The risk of conversion from SH to clinical hypothyroidism is relatively low, approximately 2 to 6% per year [18, 19]. However, in a meta-analysis of 11 prospective studies, including more than 55,000 patients, a significantly higher risk of coronary heart disease could be demonstrated in SH-affected patients [6]. Other studies associate SH with congestive heart failure [20] and stroke [6]. Some data suggest that thyroid dysfunction might be implicated in the pathogenic pathway which links micro-inflammation to survival in peritoneal dialysis patients [21]. Regarding the impact on the long-term prognosis and the high prevalence of SH in CKD patients, the routine determination of thyroid hormone concentrations in these populations should be justified.

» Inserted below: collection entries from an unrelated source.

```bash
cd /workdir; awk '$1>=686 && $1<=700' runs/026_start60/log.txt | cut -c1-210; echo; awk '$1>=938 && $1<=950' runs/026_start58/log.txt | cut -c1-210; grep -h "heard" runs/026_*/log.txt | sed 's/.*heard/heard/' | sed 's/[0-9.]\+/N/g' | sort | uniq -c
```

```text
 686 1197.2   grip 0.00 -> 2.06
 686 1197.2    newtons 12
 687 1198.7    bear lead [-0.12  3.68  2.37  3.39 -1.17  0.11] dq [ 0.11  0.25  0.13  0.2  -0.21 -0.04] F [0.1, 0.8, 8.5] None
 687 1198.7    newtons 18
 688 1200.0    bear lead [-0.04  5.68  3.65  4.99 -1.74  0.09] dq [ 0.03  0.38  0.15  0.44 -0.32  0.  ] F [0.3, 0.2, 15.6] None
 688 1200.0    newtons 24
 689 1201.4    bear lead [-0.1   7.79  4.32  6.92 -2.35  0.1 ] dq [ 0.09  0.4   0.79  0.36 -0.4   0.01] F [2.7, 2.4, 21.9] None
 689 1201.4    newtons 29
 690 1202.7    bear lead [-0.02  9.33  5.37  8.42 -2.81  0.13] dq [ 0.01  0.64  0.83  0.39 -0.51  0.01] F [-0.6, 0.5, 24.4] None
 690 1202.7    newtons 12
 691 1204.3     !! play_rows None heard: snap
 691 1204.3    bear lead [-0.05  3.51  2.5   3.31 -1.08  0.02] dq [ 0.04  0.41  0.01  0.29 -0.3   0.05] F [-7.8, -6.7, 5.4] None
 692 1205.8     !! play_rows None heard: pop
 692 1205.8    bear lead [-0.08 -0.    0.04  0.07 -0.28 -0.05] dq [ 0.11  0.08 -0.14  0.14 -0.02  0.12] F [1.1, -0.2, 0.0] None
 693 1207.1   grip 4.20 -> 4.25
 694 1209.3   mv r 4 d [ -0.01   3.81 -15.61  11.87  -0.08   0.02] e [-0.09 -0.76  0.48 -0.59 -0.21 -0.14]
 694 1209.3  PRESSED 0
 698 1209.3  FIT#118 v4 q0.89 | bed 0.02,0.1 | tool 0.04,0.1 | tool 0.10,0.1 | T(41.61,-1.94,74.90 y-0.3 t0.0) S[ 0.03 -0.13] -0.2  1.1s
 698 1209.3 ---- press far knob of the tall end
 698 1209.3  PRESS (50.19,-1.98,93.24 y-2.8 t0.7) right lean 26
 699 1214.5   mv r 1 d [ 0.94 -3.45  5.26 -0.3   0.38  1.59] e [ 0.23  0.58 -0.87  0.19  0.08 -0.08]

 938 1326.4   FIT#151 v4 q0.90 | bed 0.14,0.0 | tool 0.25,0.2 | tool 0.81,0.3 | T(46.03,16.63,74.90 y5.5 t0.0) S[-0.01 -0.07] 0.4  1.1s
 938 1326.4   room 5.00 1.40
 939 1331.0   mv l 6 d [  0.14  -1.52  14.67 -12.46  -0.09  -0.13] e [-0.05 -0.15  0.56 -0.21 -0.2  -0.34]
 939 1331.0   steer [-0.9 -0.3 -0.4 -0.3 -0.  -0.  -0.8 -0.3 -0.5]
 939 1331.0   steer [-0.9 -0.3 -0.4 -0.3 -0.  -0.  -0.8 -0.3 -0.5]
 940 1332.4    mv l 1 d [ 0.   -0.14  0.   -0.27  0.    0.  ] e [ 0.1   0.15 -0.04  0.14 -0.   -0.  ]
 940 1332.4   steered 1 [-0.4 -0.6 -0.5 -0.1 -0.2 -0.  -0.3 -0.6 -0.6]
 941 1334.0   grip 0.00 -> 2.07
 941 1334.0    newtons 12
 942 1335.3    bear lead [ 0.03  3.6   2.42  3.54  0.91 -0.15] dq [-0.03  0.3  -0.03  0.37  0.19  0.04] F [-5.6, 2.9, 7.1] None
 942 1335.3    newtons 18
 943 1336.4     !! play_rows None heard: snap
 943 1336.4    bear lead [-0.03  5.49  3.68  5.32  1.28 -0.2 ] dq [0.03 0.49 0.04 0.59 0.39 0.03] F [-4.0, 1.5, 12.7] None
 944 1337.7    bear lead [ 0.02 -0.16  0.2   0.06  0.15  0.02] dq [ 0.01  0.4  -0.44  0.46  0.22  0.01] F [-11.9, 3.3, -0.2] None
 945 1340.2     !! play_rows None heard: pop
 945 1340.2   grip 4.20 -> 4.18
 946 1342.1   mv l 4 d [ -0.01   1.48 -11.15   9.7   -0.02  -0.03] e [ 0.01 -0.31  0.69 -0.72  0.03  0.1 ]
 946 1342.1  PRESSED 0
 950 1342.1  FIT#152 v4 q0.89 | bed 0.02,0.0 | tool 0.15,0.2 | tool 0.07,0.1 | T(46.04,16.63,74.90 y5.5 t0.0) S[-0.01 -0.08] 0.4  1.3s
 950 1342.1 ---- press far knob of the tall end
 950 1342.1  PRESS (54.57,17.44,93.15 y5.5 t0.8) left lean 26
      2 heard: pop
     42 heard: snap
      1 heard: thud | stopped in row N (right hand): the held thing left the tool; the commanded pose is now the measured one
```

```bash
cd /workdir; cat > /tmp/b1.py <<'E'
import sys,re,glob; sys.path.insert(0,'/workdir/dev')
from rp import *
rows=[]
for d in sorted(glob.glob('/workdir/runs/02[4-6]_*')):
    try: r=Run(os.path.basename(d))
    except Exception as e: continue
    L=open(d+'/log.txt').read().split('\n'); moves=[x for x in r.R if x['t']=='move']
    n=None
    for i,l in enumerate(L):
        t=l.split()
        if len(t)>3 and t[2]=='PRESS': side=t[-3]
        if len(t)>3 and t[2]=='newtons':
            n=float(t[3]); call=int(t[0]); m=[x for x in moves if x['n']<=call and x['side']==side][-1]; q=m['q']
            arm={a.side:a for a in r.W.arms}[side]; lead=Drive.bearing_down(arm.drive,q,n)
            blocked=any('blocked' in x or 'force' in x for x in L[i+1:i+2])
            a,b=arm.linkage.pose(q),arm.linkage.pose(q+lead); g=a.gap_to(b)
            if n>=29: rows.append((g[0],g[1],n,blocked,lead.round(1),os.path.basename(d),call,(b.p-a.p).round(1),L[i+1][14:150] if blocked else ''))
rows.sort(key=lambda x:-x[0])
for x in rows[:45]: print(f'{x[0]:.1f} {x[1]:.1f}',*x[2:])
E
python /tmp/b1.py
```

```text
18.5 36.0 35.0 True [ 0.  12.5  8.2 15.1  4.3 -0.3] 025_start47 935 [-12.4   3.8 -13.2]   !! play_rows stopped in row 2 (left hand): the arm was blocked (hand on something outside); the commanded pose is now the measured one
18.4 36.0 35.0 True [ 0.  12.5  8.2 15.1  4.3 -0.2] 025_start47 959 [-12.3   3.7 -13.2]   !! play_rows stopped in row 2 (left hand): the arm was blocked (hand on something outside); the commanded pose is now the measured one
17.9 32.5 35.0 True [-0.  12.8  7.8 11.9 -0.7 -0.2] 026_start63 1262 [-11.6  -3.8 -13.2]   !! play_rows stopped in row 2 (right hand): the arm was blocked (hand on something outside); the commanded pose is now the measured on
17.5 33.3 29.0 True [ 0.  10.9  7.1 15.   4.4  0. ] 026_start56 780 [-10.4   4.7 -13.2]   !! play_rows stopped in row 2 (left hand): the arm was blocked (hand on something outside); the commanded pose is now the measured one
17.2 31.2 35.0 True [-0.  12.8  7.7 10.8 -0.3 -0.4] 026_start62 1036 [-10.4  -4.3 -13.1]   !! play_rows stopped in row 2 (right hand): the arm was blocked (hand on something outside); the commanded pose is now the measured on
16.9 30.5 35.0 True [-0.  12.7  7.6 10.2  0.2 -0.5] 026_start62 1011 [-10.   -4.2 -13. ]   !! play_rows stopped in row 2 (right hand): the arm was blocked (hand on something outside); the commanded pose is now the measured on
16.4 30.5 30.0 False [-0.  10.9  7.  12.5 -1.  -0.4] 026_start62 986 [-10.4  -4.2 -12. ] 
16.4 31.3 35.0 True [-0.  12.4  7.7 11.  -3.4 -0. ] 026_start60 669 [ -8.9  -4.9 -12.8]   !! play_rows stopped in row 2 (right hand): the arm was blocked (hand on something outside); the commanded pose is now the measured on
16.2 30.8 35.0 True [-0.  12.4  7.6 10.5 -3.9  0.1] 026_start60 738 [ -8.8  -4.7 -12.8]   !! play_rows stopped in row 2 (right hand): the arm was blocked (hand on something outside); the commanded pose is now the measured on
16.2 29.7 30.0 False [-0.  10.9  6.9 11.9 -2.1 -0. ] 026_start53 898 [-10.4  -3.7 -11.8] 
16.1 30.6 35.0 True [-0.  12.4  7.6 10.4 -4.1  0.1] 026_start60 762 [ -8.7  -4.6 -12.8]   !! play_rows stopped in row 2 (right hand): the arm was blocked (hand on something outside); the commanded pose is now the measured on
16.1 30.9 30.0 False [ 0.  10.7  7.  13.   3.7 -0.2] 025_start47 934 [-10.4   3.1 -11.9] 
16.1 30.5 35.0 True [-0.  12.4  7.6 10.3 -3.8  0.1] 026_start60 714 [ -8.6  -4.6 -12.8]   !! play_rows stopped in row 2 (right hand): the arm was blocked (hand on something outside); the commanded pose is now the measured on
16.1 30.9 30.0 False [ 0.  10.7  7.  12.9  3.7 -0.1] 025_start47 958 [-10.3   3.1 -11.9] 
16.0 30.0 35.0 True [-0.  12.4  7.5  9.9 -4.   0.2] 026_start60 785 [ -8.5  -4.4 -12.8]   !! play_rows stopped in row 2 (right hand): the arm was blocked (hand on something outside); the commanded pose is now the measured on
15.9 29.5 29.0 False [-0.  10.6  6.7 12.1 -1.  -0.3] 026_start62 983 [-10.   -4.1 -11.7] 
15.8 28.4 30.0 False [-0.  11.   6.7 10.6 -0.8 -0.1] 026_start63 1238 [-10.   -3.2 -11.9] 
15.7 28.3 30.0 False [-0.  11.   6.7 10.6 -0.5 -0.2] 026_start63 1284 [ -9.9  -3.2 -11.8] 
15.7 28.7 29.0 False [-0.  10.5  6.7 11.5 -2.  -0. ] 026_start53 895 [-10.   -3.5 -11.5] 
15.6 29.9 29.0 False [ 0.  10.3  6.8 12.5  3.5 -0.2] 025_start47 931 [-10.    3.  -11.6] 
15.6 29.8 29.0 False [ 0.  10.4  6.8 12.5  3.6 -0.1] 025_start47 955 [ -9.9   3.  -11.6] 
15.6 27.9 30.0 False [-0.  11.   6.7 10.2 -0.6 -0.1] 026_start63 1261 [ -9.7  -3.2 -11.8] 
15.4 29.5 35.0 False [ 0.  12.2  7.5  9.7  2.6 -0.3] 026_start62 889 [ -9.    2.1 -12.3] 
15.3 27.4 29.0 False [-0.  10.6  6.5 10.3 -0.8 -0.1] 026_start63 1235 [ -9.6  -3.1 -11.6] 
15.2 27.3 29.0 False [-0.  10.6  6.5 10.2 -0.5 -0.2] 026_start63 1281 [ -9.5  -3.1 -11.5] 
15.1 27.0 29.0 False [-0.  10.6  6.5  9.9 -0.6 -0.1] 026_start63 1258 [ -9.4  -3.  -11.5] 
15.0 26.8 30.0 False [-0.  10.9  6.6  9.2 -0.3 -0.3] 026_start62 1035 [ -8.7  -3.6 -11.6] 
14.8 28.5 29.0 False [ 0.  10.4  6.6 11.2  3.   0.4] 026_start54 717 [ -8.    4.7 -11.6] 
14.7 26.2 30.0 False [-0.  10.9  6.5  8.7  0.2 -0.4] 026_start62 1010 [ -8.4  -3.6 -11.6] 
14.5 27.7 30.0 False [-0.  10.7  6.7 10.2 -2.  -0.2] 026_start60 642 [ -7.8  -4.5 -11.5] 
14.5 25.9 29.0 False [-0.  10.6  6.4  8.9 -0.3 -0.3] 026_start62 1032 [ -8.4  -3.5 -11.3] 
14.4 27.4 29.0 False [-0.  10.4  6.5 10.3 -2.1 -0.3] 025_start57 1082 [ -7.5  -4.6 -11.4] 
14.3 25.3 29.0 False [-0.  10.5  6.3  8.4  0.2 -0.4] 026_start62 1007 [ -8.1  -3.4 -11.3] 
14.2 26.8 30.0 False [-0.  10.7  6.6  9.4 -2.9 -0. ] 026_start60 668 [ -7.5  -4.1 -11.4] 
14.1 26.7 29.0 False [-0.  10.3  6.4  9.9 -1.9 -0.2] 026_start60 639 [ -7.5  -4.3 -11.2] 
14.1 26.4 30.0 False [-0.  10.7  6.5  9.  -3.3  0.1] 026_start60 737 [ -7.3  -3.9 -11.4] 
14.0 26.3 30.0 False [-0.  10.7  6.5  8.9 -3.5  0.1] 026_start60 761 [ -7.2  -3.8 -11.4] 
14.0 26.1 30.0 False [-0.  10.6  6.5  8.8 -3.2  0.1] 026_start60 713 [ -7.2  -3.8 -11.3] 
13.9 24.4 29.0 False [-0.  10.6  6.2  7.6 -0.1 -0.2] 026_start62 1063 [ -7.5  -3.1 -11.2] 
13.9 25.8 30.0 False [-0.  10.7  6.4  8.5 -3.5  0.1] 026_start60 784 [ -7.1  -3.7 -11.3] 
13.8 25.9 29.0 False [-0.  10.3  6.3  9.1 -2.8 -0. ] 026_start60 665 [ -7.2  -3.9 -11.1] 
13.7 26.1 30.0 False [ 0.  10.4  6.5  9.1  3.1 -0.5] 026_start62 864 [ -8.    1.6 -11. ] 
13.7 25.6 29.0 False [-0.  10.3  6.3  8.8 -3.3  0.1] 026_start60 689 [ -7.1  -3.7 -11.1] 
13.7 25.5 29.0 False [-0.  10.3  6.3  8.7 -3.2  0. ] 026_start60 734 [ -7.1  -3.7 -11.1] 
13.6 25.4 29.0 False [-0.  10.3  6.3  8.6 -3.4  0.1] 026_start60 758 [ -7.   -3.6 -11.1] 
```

We must recognize some limitations in our study, such as sample size. Although there are studies with a larger population, this is the only one that includes a significant number of patients with advanced CKD, so we believe that it is representative of this population. No data have been collected regarding the medication used by the patients; it is possible that some drugs may influence thyroid function, and finally, anti-TPO titers have not been determined, which could certainly clarify the obtained results.

5. Conclusion

The prevalence of SH in CKD patients is high. This prevalence increases as CKD worsens. Age and eGFR are independent predictors of SH. More studies are needed to determine the impact of SH on the long-term prognosis of patients and to be able to assess the benefits of hormone replacement therapy in the CKD population.

Data Availability

Data are available upon request.

Ethical Approval

The study protocol has been approved by the ethics committee of the hospital under the number 2020/989389.

Conflicts of Interest

The authors declare that they have no conflicts of interest.

Authors’ Contributions

All authors contributed equally to this work.